Milliyet'ten Mehtap Gökdemir'in aktardığına göre, CHP tarafından hazırlanan Demokratik Hukuk Devleti İçin Güçlendirilmiş Parlamenter Sistem-Bağımsız ve Tarafsız Yargı Raporu’nda, 'siyasal partiler ve seçim yasaları hazırlığı' başlığı altında şu öneriler yer aldı:
Her iki yasa, siyasal davranış ve tercihlerin hukuki güvencesi olarak, esasen seçmenlerin iradelerinin demokratik biçimde temsili organa yansıyacak şekilde düzenlenmelidir. Bu yasalar, diğer yasalardan ayrı olarak, TBMM üye tamsayısının salt veya nitelikli çoğunluğu ile kabul edilmelidir.
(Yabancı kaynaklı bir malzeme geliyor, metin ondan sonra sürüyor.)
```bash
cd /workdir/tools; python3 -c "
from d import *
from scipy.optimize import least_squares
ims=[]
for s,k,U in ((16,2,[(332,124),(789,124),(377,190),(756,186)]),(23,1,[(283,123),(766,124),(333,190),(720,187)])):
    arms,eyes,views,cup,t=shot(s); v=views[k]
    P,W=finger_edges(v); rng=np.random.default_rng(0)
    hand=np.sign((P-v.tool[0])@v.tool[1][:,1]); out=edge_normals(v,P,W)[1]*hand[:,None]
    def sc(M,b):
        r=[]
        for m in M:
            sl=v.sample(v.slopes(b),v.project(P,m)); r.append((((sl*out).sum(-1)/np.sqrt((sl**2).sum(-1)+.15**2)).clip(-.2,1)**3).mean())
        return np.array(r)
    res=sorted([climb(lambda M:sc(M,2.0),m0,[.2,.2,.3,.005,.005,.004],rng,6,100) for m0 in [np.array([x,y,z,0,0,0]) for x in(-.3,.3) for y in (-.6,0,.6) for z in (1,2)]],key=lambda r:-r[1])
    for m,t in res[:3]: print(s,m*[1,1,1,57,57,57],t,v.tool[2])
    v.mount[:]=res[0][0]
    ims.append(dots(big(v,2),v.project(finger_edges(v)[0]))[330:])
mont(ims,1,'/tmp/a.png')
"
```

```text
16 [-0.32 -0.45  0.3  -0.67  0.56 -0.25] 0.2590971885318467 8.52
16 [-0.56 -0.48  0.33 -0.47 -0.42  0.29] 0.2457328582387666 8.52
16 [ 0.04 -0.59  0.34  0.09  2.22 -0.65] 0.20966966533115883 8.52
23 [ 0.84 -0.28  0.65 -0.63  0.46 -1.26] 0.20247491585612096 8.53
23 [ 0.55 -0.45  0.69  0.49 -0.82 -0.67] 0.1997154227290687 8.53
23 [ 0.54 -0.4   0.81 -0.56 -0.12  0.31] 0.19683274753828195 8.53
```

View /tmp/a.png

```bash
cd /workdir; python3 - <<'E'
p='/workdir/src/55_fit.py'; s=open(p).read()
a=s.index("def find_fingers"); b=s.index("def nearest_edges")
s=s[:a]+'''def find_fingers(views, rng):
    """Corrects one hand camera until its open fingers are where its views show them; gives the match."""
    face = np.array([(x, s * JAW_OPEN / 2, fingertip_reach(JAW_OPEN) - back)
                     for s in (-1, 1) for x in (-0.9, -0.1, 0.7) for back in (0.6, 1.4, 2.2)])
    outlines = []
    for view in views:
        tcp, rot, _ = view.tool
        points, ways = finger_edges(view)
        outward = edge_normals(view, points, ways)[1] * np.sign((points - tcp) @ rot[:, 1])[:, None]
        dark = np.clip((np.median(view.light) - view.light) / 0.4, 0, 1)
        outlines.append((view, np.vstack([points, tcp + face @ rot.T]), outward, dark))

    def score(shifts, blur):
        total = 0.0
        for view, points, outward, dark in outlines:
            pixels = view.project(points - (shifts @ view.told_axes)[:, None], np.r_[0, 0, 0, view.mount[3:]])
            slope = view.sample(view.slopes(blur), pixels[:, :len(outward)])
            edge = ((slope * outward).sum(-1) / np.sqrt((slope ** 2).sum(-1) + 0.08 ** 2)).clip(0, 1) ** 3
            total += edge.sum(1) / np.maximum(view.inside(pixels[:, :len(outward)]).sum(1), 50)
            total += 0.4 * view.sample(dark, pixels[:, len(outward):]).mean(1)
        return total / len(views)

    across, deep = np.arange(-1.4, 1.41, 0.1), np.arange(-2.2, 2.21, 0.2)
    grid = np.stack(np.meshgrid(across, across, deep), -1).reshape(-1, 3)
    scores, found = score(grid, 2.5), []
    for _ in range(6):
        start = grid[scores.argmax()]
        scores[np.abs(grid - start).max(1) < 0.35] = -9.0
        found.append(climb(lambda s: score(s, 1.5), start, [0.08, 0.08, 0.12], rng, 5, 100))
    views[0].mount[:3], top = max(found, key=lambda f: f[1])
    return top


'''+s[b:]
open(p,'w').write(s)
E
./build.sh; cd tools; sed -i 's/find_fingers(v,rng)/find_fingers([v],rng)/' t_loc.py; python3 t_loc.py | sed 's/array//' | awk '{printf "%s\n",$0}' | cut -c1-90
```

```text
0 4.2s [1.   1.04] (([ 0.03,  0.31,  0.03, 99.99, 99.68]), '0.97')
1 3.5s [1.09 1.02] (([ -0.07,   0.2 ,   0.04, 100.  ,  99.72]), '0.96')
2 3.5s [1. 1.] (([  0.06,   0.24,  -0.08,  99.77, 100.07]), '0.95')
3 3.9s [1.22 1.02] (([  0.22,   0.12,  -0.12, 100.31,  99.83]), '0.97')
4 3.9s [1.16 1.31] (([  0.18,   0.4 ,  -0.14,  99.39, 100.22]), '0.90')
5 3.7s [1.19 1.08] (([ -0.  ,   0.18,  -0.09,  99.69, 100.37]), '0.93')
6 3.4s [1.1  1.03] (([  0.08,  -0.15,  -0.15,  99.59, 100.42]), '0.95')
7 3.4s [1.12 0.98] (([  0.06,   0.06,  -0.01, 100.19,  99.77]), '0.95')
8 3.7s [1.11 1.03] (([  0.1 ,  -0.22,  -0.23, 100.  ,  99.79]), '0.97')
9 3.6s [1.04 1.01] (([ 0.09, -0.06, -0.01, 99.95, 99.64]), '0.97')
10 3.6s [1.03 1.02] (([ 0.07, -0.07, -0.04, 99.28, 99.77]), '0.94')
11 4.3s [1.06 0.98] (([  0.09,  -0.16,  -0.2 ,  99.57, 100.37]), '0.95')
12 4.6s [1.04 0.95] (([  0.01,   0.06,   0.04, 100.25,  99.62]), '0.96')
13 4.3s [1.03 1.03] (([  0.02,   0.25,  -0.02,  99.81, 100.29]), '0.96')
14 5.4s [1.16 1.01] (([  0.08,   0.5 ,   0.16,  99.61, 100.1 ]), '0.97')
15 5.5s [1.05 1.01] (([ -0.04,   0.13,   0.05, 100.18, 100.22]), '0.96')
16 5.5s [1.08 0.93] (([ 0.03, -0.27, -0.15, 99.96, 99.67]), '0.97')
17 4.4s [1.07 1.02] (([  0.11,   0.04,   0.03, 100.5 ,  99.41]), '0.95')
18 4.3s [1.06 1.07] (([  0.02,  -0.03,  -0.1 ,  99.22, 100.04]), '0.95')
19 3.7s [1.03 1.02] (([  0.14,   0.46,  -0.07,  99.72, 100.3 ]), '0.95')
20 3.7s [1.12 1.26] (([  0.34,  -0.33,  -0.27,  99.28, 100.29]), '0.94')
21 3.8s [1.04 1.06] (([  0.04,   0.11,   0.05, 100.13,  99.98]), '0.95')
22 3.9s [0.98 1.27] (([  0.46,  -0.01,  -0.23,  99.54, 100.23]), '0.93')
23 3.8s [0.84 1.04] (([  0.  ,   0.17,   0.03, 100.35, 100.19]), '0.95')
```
Dağınık seçim yasaları, 'Seçim Kanunu' adı altında tek bir yasada birleştirilmelidir. Seçim barajı, demokratik olmadığı gibi yönetimde istikrarın da bir gereği değildir. Bu nedenle seçim barajı kaldırılmalıdır.
Siyasal partilerin ve seçimlerin finansmanı, çağdaş demokratik rejimlerin en ayrıntılı biçimde düzenlemeye tabi tuttukları alanlardır. Mali saydamlık ilkesi ve harcamalara ilişkin kuralların ihlali, partilere yaptırımı, milletvekilliğinin düşmesi ve aday olamama vb. etkili yaptırım uygulamalarını beraberinde getirmektedir.
Milletin vekilini genel başkanlar değil, millet seçmelidir. Önseçimler, tümüyle siyasal partilerin tercihlerine bırakılmamalı; sınırlı yüzdeler çerçevesinde kalsa da, bütün partiler için önseçim yükümlülüğünün öngörülmesi, örgüt içi demokrasinin işleyişi kadar, siyasal partilerin demokratik siyasal yaşamın vazgeçilmez ögeleri olmasının da bir gereğidir.
Yüksek Seçim Kurulu’nun bir yüksek yargı organı olarak yeniden yapılandırılması çerçevesinde, seçim yasası, seçim hukukunun belirli bir dönemde sayısal çoğunluğu elde etmiş siyasal partinin manipülasyonlarına olanak tanımayan bir biçimde düzenlenmelidir. Bu çerçevede, güvenilir, saydam ve denetime açık bir alt yapı oluşturularak, sandığa giderek oy kullanma yönteminin yanı sıra internet yoluyla da oy verme olanağı sağlanmalıdır.